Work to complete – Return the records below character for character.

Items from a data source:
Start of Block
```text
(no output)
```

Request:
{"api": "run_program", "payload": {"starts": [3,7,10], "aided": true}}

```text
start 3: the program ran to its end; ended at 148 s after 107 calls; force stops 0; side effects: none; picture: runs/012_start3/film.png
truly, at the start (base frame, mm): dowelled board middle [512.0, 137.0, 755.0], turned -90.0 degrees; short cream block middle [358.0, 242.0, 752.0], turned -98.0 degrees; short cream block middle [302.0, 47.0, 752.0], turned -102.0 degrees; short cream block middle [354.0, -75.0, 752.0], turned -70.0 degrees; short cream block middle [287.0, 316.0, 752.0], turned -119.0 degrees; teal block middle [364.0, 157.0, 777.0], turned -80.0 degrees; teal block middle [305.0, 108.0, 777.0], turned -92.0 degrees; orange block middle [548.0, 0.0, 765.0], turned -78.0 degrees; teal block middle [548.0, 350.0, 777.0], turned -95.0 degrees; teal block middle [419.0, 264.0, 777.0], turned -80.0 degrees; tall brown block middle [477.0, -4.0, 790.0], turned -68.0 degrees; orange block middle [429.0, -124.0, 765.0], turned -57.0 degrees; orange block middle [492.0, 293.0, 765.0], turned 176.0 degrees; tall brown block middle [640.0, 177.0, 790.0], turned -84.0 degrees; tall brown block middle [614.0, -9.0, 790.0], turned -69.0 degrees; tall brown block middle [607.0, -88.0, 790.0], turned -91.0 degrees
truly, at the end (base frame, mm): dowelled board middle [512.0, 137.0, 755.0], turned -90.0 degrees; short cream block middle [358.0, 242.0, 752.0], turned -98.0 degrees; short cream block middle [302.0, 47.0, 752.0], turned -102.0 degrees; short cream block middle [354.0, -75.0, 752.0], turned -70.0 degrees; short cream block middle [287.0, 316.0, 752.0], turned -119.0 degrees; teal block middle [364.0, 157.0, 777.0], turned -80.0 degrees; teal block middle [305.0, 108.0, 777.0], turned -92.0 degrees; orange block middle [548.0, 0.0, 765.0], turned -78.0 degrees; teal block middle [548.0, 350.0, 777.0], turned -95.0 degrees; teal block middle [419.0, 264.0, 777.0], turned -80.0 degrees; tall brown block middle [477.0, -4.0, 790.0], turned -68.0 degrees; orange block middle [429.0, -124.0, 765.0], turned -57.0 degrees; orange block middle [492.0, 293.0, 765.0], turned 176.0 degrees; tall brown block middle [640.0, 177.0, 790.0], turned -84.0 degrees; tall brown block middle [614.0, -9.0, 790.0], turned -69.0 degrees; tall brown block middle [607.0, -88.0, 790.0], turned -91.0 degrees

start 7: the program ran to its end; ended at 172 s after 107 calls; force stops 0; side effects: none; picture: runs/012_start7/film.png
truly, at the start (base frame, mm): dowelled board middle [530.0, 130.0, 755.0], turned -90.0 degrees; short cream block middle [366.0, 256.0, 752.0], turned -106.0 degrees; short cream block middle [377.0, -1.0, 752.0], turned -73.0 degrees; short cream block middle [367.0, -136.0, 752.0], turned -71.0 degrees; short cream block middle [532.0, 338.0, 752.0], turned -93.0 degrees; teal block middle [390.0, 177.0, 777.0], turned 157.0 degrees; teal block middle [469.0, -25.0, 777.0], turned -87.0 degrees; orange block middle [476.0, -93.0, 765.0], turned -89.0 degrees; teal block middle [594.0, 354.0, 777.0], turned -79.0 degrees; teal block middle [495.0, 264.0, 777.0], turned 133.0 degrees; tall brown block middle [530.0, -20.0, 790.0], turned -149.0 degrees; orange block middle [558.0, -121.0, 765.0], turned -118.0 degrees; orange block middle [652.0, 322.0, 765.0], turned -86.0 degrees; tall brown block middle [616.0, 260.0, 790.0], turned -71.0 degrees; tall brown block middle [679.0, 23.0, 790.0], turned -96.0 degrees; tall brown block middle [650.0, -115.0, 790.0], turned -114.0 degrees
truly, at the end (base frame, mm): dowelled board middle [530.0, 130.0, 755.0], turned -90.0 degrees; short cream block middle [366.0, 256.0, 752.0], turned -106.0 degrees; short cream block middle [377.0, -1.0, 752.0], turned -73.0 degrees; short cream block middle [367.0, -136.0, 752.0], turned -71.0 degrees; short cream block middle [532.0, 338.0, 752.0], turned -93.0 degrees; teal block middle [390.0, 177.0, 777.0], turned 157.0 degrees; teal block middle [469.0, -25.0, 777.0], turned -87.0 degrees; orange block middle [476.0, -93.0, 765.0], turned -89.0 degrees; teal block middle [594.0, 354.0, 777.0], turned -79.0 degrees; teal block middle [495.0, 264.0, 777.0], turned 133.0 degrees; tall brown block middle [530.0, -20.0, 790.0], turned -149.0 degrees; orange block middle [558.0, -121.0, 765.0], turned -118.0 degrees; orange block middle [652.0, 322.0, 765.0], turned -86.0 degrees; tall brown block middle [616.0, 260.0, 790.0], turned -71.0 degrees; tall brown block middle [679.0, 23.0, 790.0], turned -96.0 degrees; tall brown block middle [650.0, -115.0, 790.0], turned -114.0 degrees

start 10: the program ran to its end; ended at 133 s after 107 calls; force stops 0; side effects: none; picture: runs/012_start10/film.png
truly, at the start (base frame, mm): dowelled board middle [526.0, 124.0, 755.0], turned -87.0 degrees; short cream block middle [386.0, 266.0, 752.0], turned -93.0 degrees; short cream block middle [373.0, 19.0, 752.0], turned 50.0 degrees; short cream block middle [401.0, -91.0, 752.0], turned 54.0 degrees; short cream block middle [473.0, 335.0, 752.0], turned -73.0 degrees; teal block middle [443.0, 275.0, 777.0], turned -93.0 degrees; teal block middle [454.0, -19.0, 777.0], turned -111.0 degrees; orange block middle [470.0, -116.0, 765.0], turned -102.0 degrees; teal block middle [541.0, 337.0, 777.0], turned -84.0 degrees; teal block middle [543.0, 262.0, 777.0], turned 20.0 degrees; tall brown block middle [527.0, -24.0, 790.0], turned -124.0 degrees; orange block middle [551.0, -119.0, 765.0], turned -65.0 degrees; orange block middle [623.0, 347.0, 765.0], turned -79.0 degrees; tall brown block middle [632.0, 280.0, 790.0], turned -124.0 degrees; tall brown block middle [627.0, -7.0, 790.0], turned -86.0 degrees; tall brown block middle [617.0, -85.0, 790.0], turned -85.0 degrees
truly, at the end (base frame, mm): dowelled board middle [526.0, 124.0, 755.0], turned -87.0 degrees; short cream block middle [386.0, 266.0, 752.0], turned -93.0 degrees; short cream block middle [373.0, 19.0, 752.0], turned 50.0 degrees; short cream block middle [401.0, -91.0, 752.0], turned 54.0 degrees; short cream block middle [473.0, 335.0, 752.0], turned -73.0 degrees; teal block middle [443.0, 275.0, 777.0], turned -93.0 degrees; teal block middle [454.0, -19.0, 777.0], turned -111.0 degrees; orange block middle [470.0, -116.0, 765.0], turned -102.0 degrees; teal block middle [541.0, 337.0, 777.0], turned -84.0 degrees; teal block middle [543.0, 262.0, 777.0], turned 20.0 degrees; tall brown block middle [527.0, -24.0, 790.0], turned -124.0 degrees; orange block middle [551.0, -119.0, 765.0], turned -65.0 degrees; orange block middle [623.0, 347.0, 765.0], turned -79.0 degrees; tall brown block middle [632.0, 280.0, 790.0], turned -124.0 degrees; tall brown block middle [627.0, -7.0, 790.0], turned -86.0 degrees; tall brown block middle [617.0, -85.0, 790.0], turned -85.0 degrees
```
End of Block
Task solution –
```text
(no output)
```

Request:
{"api": "run_program", "payload": {"starts": [3,7,10], "aided": true}}

```text
start 3: the program ran to its end; ended at 148 s after 107 calls; force stops 0; side effects: none; picture: runs/012_start3/film.png
truly, at the start (base frame, mm): dowelled board middle [512.0, 137.0, 755.0], turned -90.0 degrees; short cream block middle [358.0, 242.0, 752.0], turned -98.0 degrees; short cream block middle [302.0, 47.0, 752.0], turned -102.0 degrees; short cream block middle [354.0, -75.0, 752.0], turned -70.0 degrees; short cream block middle [287.0, 316.0, 752.0], turned -119.0 degrees; teal block middle [364.0, 157.0, 777.0], turned -80.0 degrees; teal block middle [305.0, 108.0, 777.0], turned -92.0 degrees; orange block middle [548.0, 0.0, 765.0], turned -78.0 degrees; teal block middle [548.0, 350.0, 777.0], turned -95.0 degrees; teal block middle [419.0, 264.0, 777.0], turned -80.0 degrees; tall brown block middle [477.0, -4.0, 790.0], turned -68.0 degrees; orange block middle [429.0, -124.0, 765.0], turned -57.0 degrees; orange block middle [492.0, 293.0, 765.0], turned 176.0 degrees; tall brown block middle [640.0, 177.0, 790.0], turned -84.0 degrees; tall brown block middle [614.0, -9.0, 790.0], turned -69.0 degrees; tall brown block middle [607.0, -88.0, 790.0], turned -91.0 degrees
truly, at the end (base frame, mm): dowelled board middle [512.0, 137.0, 755.0], turned -90.0 degrees; short cream block middle [358.0, 242.0, 752.0], turned -98.0 degrees; short cream block middle [302.0, 47.0, 752.0], turned -102.0 degrees; short cream block middle [354.0, -75.0, 752.0], turned -70.0 degrees; short cream block middle [287.0, 316.0, 752.0], turned -119.0 degrees; teal block middle [364.0, 157.0, 777.0], turned -80.0 degrees; teal block middle [305.0, 108.0, 777.0], turned -92.0 degrees; orange block middle [548.0, 0.0, 765.0], turned -78.0 degrees; teal block middle [548.0, 350.0, 777.0], turned -95.0 degrees; teal block middle [419.0, 264.0, 777.0], turned -80.0 degrees; tall brown block middle [477.0, -4.0, 790.0], turned -68.0 degrees; orange block middle [429.0, -124.0, 765.0], turned -57.0 degrees; orange block middle [492.0, 293.0, 765.0], turned 176.0 degrees; tall brown block middle [640.0, 177.0, 790.0], turned -84.0 degrees; tall brown block middle [614.0, -9.0, 790.0], turned -69.0 degrees; tall brown block middle [607.0, -88.0, 790.0], turned -91.0 degrees

start 7: the program ran to its end; ended at 172 s after 107 calls; force stops 0; side effects: none; picture: runs/012_start7/film.png
truly, at the start (base frame, mm): dowelled board middle [530.0, 130.0, 755.0], turned -90.0 degrees; short cream block middle [366.0, 256.0, 752.0], turned -106.0 degrees; short cream block middle [377.0, -1.0, 752.0], turned -73.0 degrees; short cream block middle [367.0, -136.0, 752.0], turned -71.0 degrees; short cream block middle [532.0, 338.0, 752.0], turned -93.0 degrees; teal block middle [390.0, 177.0, 777.0], turned 157.0 degrees; teal block middle [469.0, -25.0, 777.0], turned -87.0 degrees; orange block middle [476.0, -93.0, 765.0], turned -89.0 degrees; teal block middle [594.0, 354.0, 777.0], turned -79.0 degrees; teal block middle [495.0, 264.0, 777.0], turned 133.0 degrees; tall brown block middle [530.0, -20.0, 790.0], turned -149.0 degrees; orange block middle [558.0, -121.0, 765.0], turned -118.0 degrees; orange block middle [652.0, 322.0, 765.0], turned -86.0 degrees; tall brown block middle [616.0, 260.0, 790.0], turned -71.0 degrees; tall brown block middle [679.0, 23.0, 790.0], turned -96.0 degrees; tall brown block middle [650.0, -115.0, 790.0], turned -114.0 degrees
truly, at the end (base frame, mm): dowelled board middle [530.0, 130.0, 755.0], turned -90.0 degrees; short cream block middle [366.0, 256.0, 752.0], turned -106.0 degrees; short cream block middle [377.0, -1.0, 752.0], turned -73.0 degrees; short cream block middle [367.0, -136.0, 752.0], turned -71.0 degrees; short cream block middle [532.0, 338.0, 752.0], turned -93.0 degrees; teal block middle [390.0, 177.0, 777.0], turned 157.0 degrees; teal block middle [469.0, -25.0, 777.0], turned -87.0 degrees; orange block middle [476.0, -93.0, 765.0], turned -89.0 degrees; teal block middle [594.0, 354.0, 777.0], turned -79.0 degrees; teal block middle [495.0, 264.0, 777.0], turned 133.0 degrees; tall brown block middle [530.0, -20.0, 790.0], turned -149.0 degrees; orange block middle [558.0, -121.0, 765.0], turned -118.0 degrees; orange block middle [652.0, 322.0, 765.0], turned -86.0 degrees; tall brown block middle [616.0, 260.0, 790.0], turned -71.0 degrees; tall brown block middle [679.0, 23.0, 790.0], turned -96.0 degrees; tall brown block middle [650.0, -115.0, 790.0], turned -114.0 degrees

start 10: the program ran to its end; ended at 133 s after 107 calls; force stops 0; side effects: none; picture: runs/012_start10/film.png
truly, at the start (base frame, mm): dowelled board middle [526.0, 124.0, 755.0], turned -87.0 degrees; short cream block middle [386.0, 266.0, 752.0], turned -93.0 degrees; short cream block middle [373.0, 19.0, 752.0], turned 50.0 degrees; short cream block middle [401.0, -91.0, 752.0], turned 54.0 degrees; short cream block middle [473.0, 335.0, 752.0], turned -73.0 degrees; teal block middle [443.0, 275.0, 777.0], turned -93.0 degrees; teal block middle [454.0, -19.0, 777.0], turned -111.0 degrees; orange block middle [470.0, -116.0, 765.0], turned -102.0 degrees; teal block middle [541.0, 337.0, 777.0], turned -84.0 degrees; teal block middle [543.0, 262.0, 777.0], turned 20.0 degrees; tall brown block middle [527.0, -24.0, 790.0], turned -124.0 degrees; orange block middle [551.0, -119.0, 765.0], turned -65.0 degrees; orange block middle [623.0, 347.0, 765.0], turned -79.0 degrees; tall brown block middle [632.0, 280.0, 790.0], turned -124.0 degrees; tall brown block middle [627.0, -7.0, 790.0], turned -86.0 degrees; tall brown block middle [617.0, -85.0, 790.0], turned -85.0 degrees
truly, at the end (base frame, mm): dowelled board middle [526.0, 124.0, 755.0], turned -87.0 degrees; short cream block middle [386.0, 266.0, 752.0], turned -93.0 degrees; short cream block middle [373.0, 19.0, 752.0], turned 50.0 degrees; short cream block middle [401.0, -91.0, 752.0], turned 54.0 degrees; short cream block middle [473.0, 335.0, 752.0], turned -73.0 degrees; teal block middle [443.0, 275.0, 777.0], turned -93.0 degrees; teal block middle [454.0, -19.0, 777.0], turned -111.0 degrees; orange block middle [470.0, -116.0, 765.0], turned -102.0 degrees; teal block middle [541.0, 337.0, 777.0], turned -84.0 degrees; teal block middle [543.0, 262.0, 777.0], turned 20.0 degrees; tall brown block middle [527.0, -24.0, 790.0], turned -124.0 degrees; orange block middle [551.0, -119.0, 765.0], turned -65.0 degrees; orange block middle [623.0, 347.0, 765.0], turned -79.0 degrees; tall brown block middle [632.0, 280.0, 790.0], turned -124.0 degrees; tall brown block middle [627.0, -7.0, 790.0], turned -86.0 degrees; tall brown block middle [617.0, -85.0, 790.0], turned -85.0 degrees
```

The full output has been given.